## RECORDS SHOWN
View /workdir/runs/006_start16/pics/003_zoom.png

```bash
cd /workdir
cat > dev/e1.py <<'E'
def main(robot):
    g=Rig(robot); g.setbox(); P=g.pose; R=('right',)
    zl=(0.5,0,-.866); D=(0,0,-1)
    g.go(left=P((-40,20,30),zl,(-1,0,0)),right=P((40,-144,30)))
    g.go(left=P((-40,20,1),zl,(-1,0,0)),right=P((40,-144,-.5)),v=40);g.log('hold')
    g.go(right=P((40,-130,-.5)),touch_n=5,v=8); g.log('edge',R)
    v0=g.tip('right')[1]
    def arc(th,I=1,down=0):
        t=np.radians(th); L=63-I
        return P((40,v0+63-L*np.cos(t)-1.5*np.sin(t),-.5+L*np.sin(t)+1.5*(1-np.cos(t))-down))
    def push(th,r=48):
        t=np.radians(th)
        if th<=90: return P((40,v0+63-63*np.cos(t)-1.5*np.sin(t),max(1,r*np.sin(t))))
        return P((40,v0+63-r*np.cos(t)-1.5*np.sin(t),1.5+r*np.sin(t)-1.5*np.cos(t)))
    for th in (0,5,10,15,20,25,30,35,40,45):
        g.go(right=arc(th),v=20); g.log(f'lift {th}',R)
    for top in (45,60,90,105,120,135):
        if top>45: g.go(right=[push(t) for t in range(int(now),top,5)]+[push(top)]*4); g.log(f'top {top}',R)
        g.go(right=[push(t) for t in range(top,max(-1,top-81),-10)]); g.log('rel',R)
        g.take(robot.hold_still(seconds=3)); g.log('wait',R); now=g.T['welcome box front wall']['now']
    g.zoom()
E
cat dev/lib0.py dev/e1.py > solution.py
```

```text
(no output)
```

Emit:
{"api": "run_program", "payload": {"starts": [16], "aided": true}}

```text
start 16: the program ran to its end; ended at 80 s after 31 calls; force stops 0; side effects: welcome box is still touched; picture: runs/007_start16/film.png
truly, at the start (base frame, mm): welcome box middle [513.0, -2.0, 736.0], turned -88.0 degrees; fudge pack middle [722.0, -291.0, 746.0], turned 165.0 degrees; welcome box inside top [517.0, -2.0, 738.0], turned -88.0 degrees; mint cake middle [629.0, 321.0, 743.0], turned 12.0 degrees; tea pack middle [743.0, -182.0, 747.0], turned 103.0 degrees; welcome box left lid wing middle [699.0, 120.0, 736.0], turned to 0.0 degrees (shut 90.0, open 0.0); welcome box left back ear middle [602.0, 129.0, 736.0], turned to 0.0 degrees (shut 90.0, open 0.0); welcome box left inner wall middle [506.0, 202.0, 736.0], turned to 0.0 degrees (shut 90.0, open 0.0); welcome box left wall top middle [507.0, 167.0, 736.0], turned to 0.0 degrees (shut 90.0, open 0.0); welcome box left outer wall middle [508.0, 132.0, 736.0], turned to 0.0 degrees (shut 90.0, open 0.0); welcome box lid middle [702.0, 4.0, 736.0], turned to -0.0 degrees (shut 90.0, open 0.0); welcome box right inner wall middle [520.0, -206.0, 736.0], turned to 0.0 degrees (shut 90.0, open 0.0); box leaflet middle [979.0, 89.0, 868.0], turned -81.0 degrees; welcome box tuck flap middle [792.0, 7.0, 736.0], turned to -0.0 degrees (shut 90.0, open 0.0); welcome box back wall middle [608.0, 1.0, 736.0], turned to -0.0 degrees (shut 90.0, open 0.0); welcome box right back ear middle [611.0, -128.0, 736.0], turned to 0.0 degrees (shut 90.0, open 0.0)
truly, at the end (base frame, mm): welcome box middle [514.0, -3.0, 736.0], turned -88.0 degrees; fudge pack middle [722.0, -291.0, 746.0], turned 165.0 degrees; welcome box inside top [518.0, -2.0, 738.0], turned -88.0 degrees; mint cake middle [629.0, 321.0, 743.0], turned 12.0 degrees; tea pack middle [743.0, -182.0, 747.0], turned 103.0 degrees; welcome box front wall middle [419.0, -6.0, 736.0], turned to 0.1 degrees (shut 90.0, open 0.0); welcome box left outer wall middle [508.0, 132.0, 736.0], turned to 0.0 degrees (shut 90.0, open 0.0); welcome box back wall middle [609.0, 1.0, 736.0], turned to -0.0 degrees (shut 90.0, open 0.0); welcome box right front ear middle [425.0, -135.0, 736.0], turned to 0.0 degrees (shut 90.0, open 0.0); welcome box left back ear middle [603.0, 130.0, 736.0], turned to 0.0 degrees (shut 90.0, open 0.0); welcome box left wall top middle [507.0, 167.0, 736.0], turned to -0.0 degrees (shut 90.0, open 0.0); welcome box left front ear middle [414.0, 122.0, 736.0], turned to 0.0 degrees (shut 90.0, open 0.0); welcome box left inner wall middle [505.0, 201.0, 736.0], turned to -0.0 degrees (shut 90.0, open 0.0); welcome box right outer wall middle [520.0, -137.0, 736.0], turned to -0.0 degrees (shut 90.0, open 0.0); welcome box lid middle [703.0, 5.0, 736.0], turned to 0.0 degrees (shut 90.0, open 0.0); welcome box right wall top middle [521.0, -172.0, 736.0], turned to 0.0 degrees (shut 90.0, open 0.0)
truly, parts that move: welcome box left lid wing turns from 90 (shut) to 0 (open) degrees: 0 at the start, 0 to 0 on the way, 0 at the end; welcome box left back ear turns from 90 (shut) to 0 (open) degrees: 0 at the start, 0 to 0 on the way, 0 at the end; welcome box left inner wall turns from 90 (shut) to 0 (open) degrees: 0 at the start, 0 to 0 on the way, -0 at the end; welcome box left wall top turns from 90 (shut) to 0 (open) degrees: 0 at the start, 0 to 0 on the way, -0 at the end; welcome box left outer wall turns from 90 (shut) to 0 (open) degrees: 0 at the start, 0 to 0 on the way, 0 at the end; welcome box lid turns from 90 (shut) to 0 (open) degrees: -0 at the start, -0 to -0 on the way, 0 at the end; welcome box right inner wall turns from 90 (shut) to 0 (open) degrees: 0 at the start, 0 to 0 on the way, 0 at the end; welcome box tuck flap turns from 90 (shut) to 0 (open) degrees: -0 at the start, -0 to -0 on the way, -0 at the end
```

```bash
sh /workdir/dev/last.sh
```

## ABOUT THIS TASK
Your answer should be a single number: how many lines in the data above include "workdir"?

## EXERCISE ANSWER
3